Par Patrick Pascal, ancien Ambassadeur et Président du Groupe Alstom à Moscou pour la Russie, l’Ukraine et la Biélorussie.
Tribune. Le terme de « crise » est galvaudé, même lorsqu’il s’agit des relations internationales. Il fait référence au sens strict à un moment paroxystique de rupture, en principe donc bref, alors que les crises se développant sous nos yeux se déroulent à répétition et sont souvent durables. La crise syrienne a été une longue descente aux enfers. Les analystes et experts pronostiquent une guerre en Ukraine qui pourrait être étalée dans le temps.
Ce qui importe en fait dans l’analyse est de s’attacher aux événements et phénomènes ayant de possibles conséquences à long terme. C’est alors que l’on peut considérer que les crises affectent le système international de manière significative.
*
La liste est longue en un peu moins d’un siècle, de la crise de 1929 et des Sudètes à la crise financière de 2008 et aujourd’hui à la crise ukrainienne qu’il faut d’abord appeler guerre. L’anatomie des crises récentes, depuis l’Afghanistan à l’été 2021, a révélé les fragilités du système des relations internationales, mais a aussi laissé entrevoir la perspective de mutations susceptibles de n’être pas toutes négatives. Comme certains économistes parlant de « destruction créatrice », l’on pourrait alors évoquer des crises constructives. Marioupol est une tragédie, mais restera quoi qu’il en soit le symbole de la résistance face à une barbarie dont il faudra, à tout prix et par tous les moyens, éviter la répétition.
L’Afghanistan aura posé le problème général des interventions, y compris lorsque de nobles intentions sont affichées. Après la guerre soviétique s’inscrivant dans une tradition impériale, la guerre a d’abord visé la destruction d’Al-Qaeda en riposte aux attentats du World Trade Center. Mais elle n’était pas censée se limiter au regime change – en l’occurrence le remplacement des Talibans – et elle a aussi eu pour ambition d’opérer une vaste reconstruction (nation building)qu’il s’agisse de la part des États-Unis, de leurs partenaires ou des organisations internationales. Le départ chaotique de l’été 2021 ne saurait se solder par une non-assistance à nation en danger. C’est donc plutôt à un renforcement des institutions de l’ONU et d’autres agences multilatérales qu’il faudra songer.

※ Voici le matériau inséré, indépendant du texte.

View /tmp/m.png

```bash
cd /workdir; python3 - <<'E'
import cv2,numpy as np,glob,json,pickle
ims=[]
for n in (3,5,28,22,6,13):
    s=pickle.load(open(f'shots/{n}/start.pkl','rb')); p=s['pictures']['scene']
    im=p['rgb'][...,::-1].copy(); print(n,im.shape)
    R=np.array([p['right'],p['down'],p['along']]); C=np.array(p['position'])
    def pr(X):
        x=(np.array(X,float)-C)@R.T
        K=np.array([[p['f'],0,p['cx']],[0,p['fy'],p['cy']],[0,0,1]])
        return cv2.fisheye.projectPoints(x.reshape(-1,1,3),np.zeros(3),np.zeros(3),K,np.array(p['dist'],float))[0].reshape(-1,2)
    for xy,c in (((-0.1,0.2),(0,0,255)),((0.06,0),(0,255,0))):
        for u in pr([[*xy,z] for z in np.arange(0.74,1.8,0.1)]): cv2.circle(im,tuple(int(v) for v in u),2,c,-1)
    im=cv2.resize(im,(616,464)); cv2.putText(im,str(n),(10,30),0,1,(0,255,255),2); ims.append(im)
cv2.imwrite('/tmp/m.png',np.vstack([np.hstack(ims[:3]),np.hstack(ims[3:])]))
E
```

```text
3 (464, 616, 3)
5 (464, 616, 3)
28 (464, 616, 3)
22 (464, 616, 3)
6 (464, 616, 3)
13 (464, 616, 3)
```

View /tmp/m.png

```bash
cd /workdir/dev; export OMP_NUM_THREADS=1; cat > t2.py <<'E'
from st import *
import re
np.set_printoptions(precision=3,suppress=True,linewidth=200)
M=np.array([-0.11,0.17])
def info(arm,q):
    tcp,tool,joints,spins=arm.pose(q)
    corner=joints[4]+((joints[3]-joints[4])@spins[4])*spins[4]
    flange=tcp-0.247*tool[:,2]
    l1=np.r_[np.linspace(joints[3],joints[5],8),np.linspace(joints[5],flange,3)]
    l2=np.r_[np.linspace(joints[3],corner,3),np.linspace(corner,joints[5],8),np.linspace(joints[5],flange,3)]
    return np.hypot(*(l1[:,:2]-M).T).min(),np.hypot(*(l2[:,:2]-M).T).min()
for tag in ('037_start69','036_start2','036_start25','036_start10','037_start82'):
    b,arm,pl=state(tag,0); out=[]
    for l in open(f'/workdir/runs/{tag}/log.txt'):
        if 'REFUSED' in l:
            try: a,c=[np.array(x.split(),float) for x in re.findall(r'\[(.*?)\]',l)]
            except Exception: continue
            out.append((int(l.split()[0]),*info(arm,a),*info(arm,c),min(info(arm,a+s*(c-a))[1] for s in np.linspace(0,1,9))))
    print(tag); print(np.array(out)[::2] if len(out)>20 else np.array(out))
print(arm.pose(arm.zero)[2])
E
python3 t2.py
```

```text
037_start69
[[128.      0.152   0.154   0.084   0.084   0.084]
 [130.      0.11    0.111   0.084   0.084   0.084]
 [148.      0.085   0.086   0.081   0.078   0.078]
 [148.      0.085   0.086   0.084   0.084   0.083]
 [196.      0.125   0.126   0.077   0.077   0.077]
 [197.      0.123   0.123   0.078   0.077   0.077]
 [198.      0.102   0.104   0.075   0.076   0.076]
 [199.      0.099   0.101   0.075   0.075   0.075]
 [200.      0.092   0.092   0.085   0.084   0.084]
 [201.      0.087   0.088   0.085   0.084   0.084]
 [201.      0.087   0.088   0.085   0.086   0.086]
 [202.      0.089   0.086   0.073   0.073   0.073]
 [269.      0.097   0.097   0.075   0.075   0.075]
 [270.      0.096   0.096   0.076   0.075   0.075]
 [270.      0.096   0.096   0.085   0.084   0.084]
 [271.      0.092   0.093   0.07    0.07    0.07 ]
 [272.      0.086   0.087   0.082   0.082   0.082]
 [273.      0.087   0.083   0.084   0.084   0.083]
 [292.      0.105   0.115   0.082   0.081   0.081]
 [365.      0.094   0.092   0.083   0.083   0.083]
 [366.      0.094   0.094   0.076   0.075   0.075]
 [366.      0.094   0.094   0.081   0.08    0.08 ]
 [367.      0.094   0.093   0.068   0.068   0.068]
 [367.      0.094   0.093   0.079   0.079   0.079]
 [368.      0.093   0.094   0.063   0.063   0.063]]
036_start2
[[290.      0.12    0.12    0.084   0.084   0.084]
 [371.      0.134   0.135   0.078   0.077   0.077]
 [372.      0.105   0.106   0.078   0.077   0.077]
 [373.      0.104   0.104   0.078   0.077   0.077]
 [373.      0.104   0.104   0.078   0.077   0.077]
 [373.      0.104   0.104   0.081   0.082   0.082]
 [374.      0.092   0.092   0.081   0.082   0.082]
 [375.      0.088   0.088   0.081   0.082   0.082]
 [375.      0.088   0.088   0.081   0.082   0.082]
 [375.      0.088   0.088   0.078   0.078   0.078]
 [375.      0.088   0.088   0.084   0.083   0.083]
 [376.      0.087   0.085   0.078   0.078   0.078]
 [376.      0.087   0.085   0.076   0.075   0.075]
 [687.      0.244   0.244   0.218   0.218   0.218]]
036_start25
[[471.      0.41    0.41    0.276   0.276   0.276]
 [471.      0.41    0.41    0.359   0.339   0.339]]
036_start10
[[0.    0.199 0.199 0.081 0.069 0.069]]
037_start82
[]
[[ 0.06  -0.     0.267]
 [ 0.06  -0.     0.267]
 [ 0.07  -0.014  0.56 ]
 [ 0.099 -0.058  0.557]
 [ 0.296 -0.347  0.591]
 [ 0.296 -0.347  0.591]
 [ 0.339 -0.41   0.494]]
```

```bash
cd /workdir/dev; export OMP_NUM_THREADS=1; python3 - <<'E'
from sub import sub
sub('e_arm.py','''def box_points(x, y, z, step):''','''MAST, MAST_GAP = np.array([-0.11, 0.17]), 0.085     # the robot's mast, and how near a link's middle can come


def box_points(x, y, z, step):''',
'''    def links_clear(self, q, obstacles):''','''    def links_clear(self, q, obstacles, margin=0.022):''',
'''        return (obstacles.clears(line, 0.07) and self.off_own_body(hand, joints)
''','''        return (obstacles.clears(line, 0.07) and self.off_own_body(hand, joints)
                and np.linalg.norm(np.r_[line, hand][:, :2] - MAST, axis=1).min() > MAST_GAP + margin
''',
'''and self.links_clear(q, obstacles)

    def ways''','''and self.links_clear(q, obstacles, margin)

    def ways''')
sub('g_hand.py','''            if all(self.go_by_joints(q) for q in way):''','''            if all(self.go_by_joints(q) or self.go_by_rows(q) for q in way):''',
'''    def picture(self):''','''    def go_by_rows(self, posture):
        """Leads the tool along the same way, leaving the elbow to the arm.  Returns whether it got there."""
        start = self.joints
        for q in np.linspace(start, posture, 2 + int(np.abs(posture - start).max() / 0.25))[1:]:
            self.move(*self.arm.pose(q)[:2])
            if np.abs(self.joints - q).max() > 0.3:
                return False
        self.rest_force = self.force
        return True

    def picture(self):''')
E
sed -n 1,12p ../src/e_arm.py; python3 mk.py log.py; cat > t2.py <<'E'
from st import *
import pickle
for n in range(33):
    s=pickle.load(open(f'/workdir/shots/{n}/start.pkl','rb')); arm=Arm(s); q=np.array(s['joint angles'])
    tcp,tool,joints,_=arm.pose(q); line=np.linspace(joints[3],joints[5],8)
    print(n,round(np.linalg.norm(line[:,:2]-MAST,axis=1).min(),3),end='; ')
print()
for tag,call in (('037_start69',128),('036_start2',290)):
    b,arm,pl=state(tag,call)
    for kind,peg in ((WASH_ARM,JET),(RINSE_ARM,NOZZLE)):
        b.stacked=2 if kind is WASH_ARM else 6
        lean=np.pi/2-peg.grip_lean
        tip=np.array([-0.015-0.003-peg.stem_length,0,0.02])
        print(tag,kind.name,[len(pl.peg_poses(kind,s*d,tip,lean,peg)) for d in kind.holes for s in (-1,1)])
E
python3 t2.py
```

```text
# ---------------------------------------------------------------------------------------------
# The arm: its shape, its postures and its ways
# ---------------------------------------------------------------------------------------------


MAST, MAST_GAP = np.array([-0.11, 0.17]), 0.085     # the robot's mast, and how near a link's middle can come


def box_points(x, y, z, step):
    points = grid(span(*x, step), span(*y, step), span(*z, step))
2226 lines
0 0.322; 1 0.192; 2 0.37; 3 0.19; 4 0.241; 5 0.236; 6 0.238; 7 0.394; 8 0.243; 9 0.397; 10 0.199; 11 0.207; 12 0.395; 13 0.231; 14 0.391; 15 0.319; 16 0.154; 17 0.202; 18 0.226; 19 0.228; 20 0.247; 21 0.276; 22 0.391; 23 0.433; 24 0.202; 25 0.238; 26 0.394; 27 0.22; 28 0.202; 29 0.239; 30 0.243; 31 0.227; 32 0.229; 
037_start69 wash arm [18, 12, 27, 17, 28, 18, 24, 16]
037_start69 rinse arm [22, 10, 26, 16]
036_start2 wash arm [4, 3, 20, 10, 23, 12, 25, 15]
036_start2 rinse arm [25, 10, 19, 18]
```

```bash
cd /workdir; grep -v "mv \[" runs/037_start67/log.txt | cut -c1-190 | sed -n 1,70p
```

La guerre en Ukraine ne signifie pas la résurgence d’une nouvelle guerre froide et il s’agit d’autre chose. La guerre froide a en effet correspondu historiquement à une période où les États étaient les acteurs principaux du système international et recouraient systématiquement aux Nations Unies à l’invocation de leur souveraineté sur la base de l’article 2, paragraphe 7 de la Charte. Les blocs se faisaient face dans un rapport d’équilibre reposant sur la détention de l’arme nucléaire et les affrontements entre les superpuissances se déroulaient sur des théâtres périphériques. La « fin de l’histoire » ne s’est évidemment pas produite en 1989-1991, sous la forme de la domination d’une seule puissance, comme cela a été avancé.
Aujourd’hui, l’équilibre de la terreur n’est plus entièrement la clé de voûte du système. Bien au contraire, une puissance nucléaire évoque, au cœur même de l’Europe, le recours à des armes suprêmes a fortiori contre un État non doté. Le regain de vigueur de l’OTAN, pourtant déclaré il n’y a pas si longtemps en « état de mort cérébrale » voire son élargissement à des pays comme la Suède et la Finlande, ne permettra pas de faire l’économie d’une nouvelle architecture de sécurité dont l’un des principes ou l’une des finalités serait une plus grande autonomie stratégique de l’Europe.
L’un des risques de la montée en puissance des tensions dans la zone Indo-Pacifique est qu’elle s’inscrive dans une tendance à la constitution de blocs dans la zone considérée. Quoi qu’il en soit, la question de Taïwan a, à plusieurs reprises été évoquée, dans le contexte de la guerre en Ukraine, à propos des interrogations sur le rôle que la Chine pourrait jouer et de ses relations avec la Russie.